Здесь я хотел бы разобрать другое — понятие классической войны. Это классика: вот он, враг; вот он, друг; вот он, фронт; вот они, страшные повреждения, которые враг тебе наносит; вот твое осознание того, что враг абсолютный; вот твоя консолидация с другими для борьбы с этим врагом («наше дело правое, враг будет разбит, победа будет за нами»). Все. Это та идеальная война, к которой русские подготовлены столетиями, в которой они всегда показывали невероятно высокие качества, особенно когда были вдохновлены великой идеей.
Наступило время совершенно других войн — диффузных, рассеянных, в которых никогда не понятно, что значит та или иная фигурка (точка) в клеточке на доске, и почему ее туда поставили, и почему рядом с ней находится другая фигурка (в огороде бузина, в Киеве дядька), и какая связь между одним элементом этой композиции и другим (рис. 1).
Так вот, наступило время таких — композиционных, диффузных, интеллектуальных, изощренных — войн. Как мне лично кажется (я не готов отстаивать это утверждение и предлагаю рассмотреть его в качестве гипотезы), специально изобретенных во многом для того, чтобы победить именно русских. После того как во Второй мировой войне выяснилось, что в обычной классической войне их победить нельзя.
Фактически, это было учтено и сделано в ходе так называемой перестройки: к 1991 году Советский Союз распался — и ни один самолет не взлетел, ни один танк не двинулся, чтобы атаковать противника. Противник победил. Никсон называл это «победой без войны». Победа без войны — это победа в чем-то другом.
Что значит «без войны»? Если даже «холодной войны» нет, а есть что-то другое… Что же?
Это игра. Игра, когда фигуры расставляются по довольно сложной системе ячеек сложным образом. И когда они, в конечном итоге, будут расставлены так, что все фигурки окажутся на нужных местах, наступает смерть. А до этого ничего не наступает: нет противника — нет реакции. Как говорили мои друзья из спецназа: «Враг нас предал».
Мы сейчас имеем дело именно с этим видом почти нераспознаваемых интеллектуальных изощренных войн, к которым сознание народа не подготовлено. Могу сказать больше: сознание ни одного народа в мире не подготовлено к подобного рода войнам, но элита обычно ведет их (не зря такие термины, как «игра», очень тесно связаны с элитой — «большая игра», «великая игра», «великая шахматная доска» и т. д.) и защищает народ. В сущности, в этом — ее служение народу.
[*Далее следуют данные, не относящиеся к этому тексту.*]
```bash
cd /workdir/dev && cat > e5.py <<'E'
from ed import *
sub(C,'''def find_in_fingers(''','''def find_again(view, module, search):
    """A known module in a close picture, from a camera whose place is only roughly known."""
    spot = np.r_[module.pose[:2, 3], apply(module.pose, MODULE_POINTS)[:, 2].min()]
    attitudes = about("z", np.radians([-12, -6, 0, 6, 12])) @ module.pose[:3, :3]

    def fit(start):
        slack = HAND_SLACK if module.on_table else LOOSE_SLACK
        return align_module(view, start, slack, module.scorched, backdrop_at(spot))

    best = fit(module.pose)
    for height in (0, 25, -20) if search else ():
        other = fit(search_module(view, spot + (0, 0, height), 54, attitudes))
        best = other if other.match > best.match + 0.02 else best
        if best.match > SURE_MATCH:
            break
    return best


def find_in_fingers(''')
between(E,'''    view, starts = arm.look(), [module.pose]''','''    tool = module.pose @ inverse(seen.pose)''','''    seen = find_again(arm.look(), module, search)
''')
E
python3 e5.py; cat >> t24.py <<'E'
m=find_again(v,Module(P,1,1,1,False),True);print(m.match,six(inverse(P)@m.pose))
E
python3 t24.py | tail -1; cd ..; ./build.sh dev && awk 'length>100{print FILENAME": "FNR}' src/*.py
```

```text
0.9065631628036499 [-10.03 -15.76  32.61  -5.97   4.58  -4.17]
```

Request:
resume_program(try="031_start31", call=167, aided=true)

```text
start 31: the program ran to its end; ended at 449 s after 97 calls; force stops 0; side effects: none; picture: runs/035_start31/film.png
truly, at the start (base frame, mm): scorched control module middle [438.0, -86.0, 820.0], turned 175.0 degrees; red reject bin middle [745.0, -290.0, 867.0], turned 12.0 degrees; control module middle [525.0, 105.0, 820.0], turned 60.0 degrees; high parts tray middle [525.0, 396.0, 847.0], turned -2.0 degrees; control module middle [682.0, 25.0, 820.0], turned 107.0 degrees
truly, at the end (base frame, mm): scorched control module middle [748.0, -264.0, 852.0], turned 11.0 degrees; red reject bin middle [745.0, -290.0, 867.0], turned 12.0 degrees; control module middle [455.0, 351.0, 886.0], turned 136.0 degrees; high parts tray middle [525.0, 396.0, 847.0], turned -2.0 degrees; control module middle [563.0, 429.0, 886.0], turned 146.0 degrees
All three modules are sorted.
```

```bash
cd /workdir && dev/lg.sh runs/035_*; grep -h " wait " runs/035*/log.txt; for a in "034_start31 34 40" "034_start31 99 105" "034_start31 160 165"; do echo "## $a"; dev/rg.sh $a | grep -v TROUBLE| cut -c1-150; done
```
Наша элита в значительной степени или предала народ и играет на стороне противника, или капитулировала и не хочет играть вообще. Или — в той степени, в какой она есть, — это уже ультрапсевдоэлита (то есть сообщество вчерашних ларечников, воров, не способных ни к чему, кроме как воровать, и не имеющих в мозгу даже сотой доли извилин, необходимых для того, чтобы видеть «великую шахматную доску»), и такая псевдоэлита просто находится вне всего этого.
Соответственно, народу, его представителям — тем, кто в подобных супертрагических обстоятельствах называется контрэлитой, — придется участвовать в войнах, в которых народы еще никогда не участвовали. Потому что в данной ситуации альтернатива подобному участию — гибель.
Отсюда — колоссальная важность задачи политического образования. Отсюда такая же важность всего того, что мы называем сложностью. Это же не сложность ради сложности («Тебе как?» — «Чем сложнее, тем лучше!») — это вопрос о том, что именно так будут до определенного момента с нами воевать, добиваясь подавляющего позиционного преимущества в сложной игре. И после этого — «кладите вашего ферзя на бок». Как только ферзь будет положен на бок, начнутся процессы, по отношению к которым весь сегодняшний ужас меркнет.
Итак, надо играть, рассматривая одновременно малые и большие поля, большие и малые фигуры, полуанекдотические эпизоды и крупнейшие концептуальные коллизии — все это вместе именно потому, что так устроена та самая диффузная война, игра в многомерном пространстве с множеством недоопределенных переменных. То есть та специальная война, которая обрушилась на голову нашего народа и первый тур в которой, первую фазу в которой мы уже проиграли.
Надо отдавать себе отчет, что мы ее проиграли. Бессмысленно по этому поводу надувать щеки, надо просто делать из этого выводы. Тогда следом за проигрышем «под Нарвой» будет «Полтавская битва». «И за учителей своих/ Заздравный кубок подымает»… Тогда мы выиграем решающую схватку в этой войне и всю войну в целом. Потому что пока мы проиграли первую страшную схватку. И оказались страшно наказаны за этот проигрыш.